Tuesday, May 8, 2012
My double life
I won't get into the whys, but I recently told my RS president about my double life as the wife of an addict. We had several conversations about this in the days that followed. I don't remember her exact words, but later one night after I called her in tears she said something that struck me - basically her words were- I would have never guessed (duh - you learn that after awhile), and I hope this doesn't change you. You are always so happy & positive.
I understand part of her reason for saying those things, and yet it struck me as funny, it hurt, and it poured on the pressure. It makes me feel like I had to keep up this facade. I have to keep smiling when I am dying inside. I have to always say I was "fine" or whatever - when someone asks how I am doing. I have to keep positive always on the forefront when hope is the last thing I felt inside.
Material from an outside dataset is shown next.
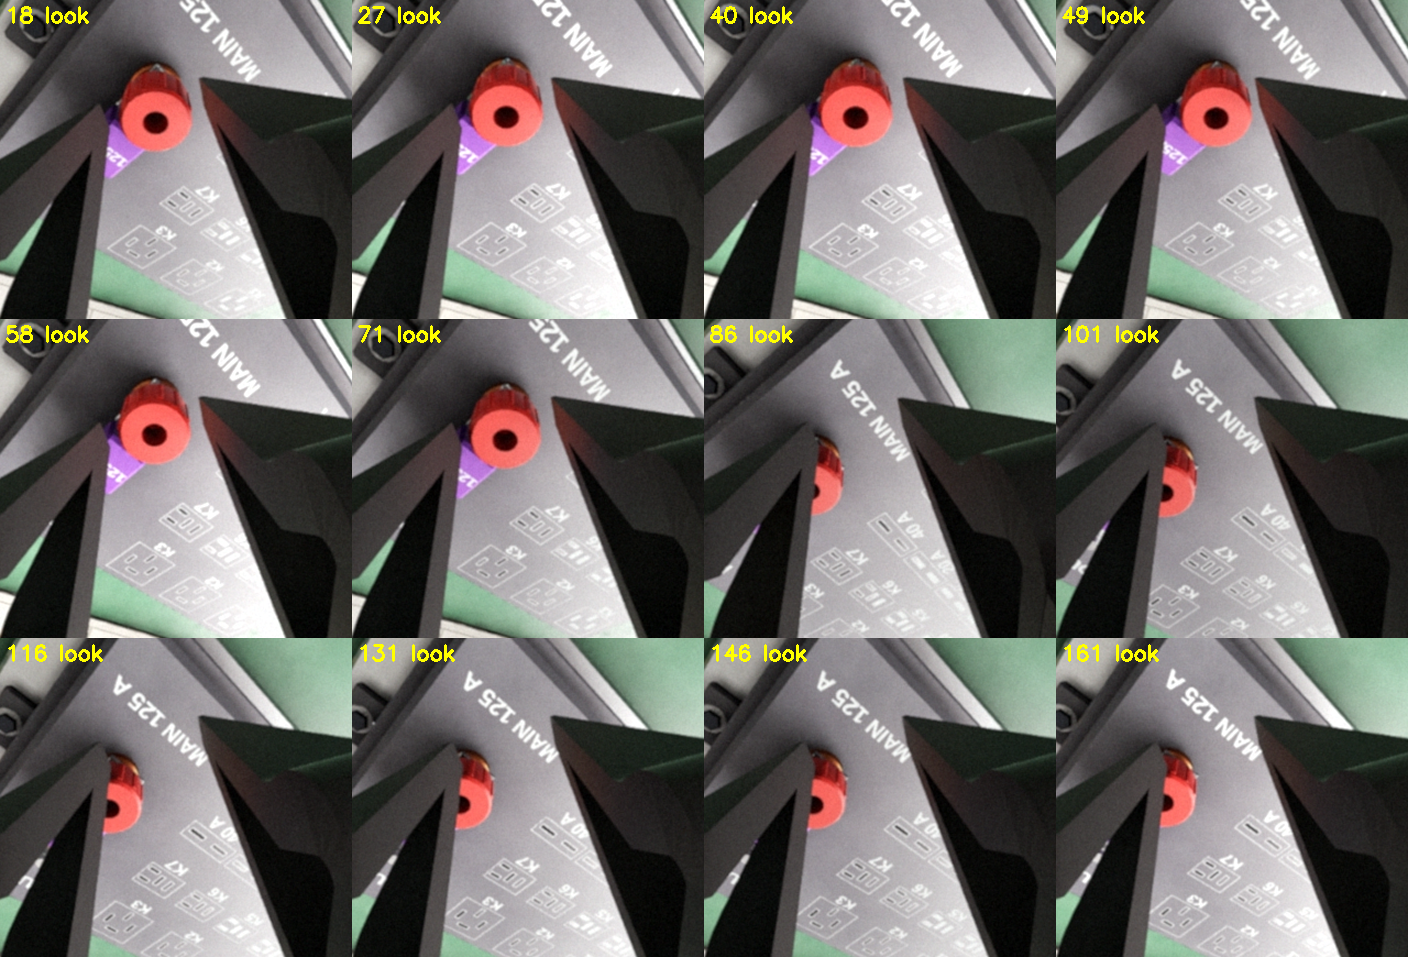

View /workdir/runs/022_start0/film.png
This has changed me though and will continue to change me. Some days I may not smile. Some days I have wanted to crawl in a hole and disappear. Some days I will be a fighter and fight this fight. Some days I will want the whole world to know in hopes that somehow my pain and my side of the story will somehow help someone else. I know what she meant by it and yet there is another whole kind of meaning that sneaks out too in my mind.
This is just one of those things people say - not realizing just what they are saying. So I try to nod my head and smile and understand they just don't get it. I don't want them to have to get it - I just want them to hold my hand and help make this journey a tad easier. Or at least not judge me.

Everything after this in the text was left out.